February 23, 2021 Practice Points

A New Nine Percent Prejudgment Interest

Illinois legislature passes bill that may lead claimants to shop its plaintiff-friendly jurisdictions.

By Michael T. Baier

The Illinois General Assembly passed a bill on January 13, 2021, amending the state’s interest statute for all tort actions seeking recovery for personal injury and wrongful death to include 9 percent prejudgment interest. (HB 3360; amending 735 ILCS 5/2-1303). Prior to the proposed amendment, the statute only applied to postjudgment interest. As of this writing, the bill has not yet been signed into law. The bill will automatically become law on April 5, 2021, if the governor does not take action (signing or vetoing) beforehand, and efforts by the bill’s opponents on the defense side to secure the governor’s veto are not expected to succeed.

The bill is considered controversial due to its high rate, atypical application compared to other states’ laws, and practical effects that incentivize delayed litigation.

First, the 9 percent interest rate on personal injury verdicts is among the highest in the nation, especially when added to the 9 percent post-judgment interest that currently exists. It also applies to “all damages set forth in the judgment,” opposed to just liquidated and calculable damages.

Second, the application of the law from a pre-litigation accrual date is drawing criticism. The bill states, “Prejudgment interest shall begin to accrue on the date the defendant has notice of the injury from the incident itself or written notice.” Accordingly, interest accrues from, for example, the date of a workplace injury or notice of alleged product defect without any lawsuit or allegation of liability. This accrual precedes other jurisdictions applying prejudgment interest upon filing of the complaint or a bona fide settlement offer.

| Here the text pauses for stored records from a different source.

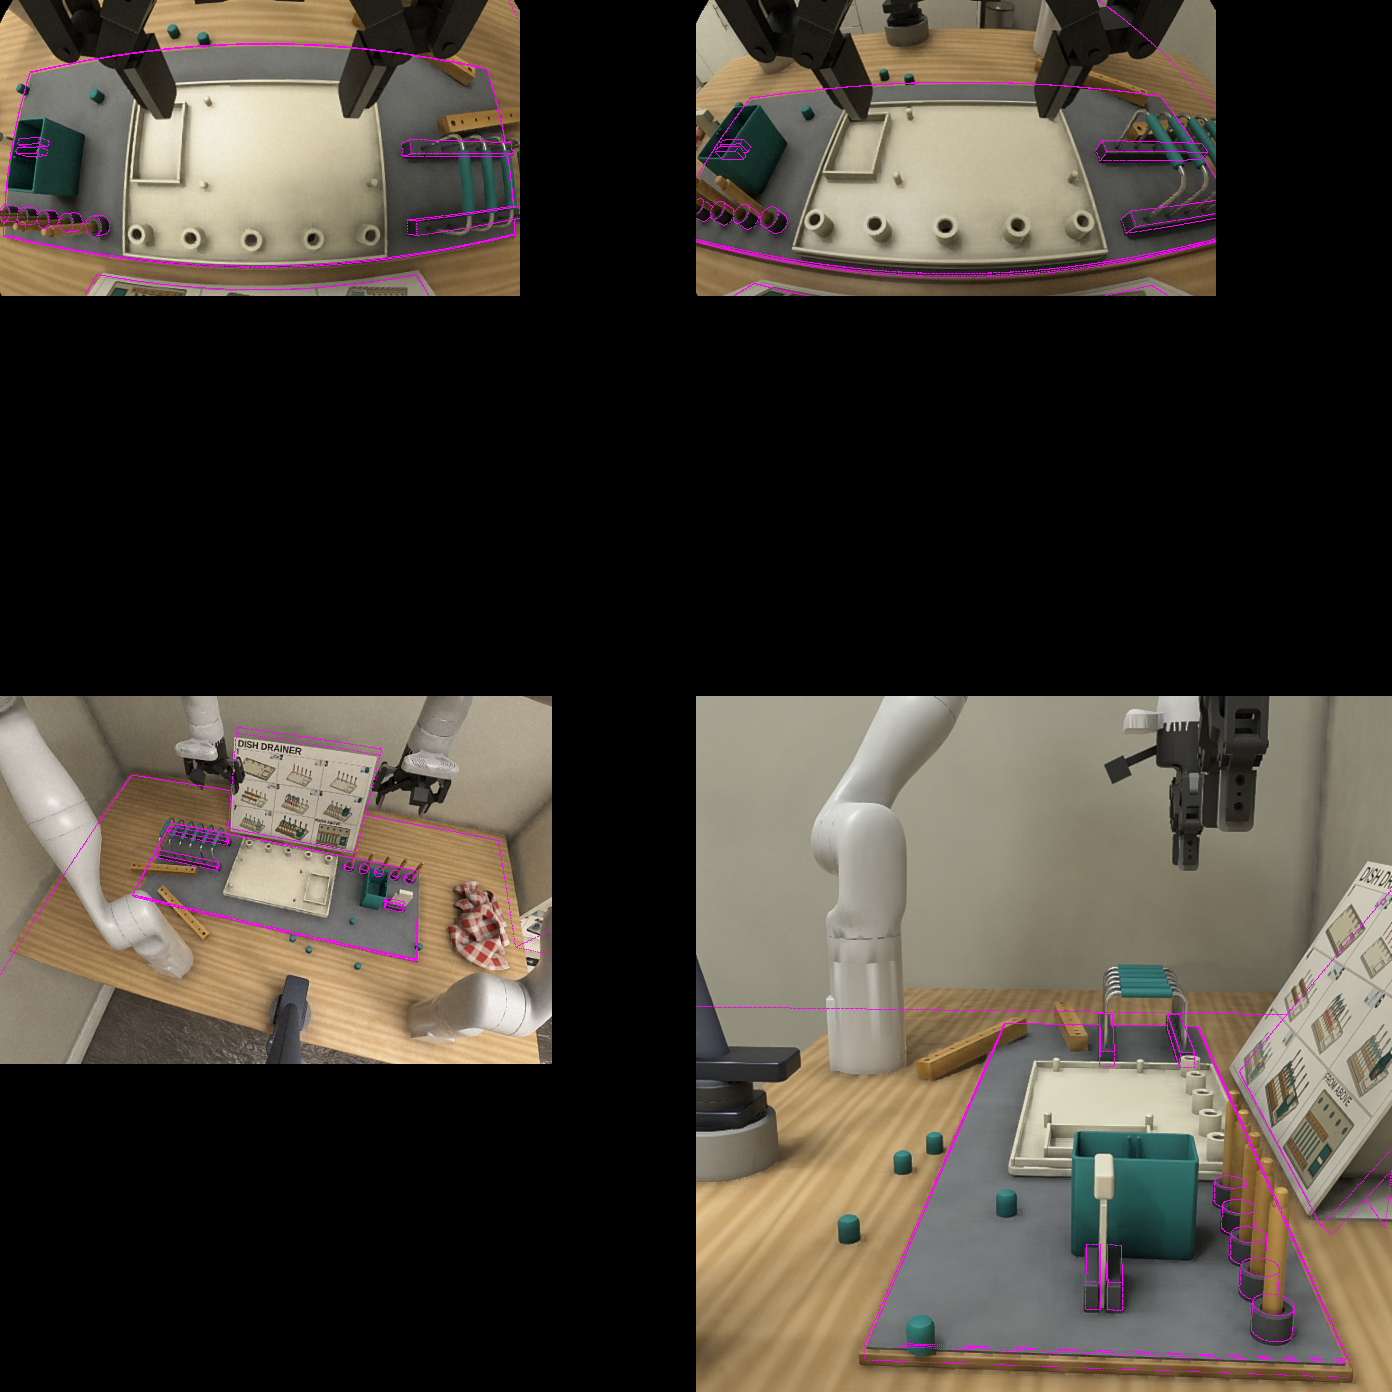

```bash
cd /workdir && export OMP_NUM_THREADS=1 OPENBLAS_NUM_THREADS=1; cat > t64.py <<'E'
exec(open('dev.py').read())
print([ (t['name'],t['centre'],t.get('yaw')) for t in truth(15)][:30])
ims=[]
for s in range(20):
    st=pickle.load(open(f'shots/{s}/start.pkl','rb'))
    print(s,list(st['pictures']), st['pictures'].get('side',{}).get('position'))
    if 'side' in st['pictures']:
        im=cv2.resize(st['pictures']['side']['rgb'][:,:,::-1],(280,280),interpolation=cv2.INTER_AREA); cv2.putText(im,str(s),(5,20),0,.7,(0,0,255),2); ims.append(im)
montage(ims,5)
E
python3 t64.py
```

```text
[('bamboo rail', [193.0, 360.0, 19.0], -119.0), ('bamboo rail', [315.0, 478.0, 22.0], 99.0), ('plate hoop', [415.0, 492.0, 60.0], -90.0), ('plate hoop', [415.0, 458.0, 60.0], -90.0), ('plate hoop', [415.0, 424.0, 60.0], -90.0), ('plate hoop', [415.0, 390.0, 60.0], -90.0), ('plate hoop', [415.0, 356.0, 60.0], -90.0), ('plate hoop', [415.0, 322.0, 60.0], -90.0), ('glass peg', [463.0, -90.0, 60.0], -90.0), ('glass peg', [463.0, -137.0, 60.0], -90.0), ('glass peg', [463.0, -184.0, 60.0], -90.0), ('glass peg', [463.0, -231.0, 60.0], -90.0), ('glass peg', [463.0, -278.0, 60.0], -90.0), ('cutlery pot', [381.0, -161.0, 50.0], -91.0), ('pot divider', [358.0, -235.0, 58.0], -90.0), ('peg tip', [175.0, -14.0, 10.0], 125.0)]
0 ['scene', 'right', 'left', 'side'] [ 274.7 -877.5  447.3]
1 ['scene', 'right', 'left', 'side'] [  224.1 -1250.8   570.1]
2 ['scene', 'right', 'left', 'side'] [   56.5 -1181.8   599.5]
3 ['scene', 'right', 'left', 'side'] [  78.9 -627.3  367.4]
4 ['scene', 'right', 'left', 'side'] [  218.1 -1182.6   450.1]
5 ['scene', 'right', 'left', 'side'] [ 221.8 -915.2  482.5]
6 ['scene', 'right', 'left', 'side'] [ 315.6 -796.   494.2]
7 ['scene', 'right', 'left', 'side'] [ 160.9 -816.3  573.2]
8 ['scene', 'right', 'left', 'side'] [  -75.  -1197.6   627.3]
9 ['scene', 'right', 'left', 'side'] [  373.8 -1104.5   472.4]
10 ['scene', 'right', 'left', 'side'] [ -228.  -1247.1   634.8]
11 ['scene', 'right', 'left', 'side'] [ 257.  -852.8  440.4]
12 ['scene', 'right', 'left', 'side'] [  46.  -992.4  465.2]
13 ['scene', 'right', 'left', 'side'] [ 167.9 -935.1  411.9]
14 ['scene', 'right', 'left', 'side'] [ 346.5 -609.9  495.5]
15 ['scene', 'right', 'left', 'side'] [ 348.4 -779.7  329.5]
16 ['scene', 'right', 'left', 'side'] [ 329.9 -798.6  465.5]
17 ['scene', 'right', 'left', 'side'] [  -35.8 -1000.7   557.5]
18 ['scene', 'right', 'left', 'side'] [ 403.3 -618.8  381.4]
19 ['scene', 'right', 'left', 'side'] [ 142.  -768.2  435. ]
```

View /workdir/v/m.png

Third, arguments that the bill would speed litigation or induce settlement is mistaken. Because prejudgment interest begins to accrue from the date of the incident or notice, future claimants may be incentivized to delay filing to the end of the applicable statute of limitations, as a 9 percent rate of return exceeds what the market would potentially deliver. For example, waiting until the end of the two-year limitation period for personal injury cases would yield an additional 18 percent return (9 percent multiplied by 2) on the date of judgment.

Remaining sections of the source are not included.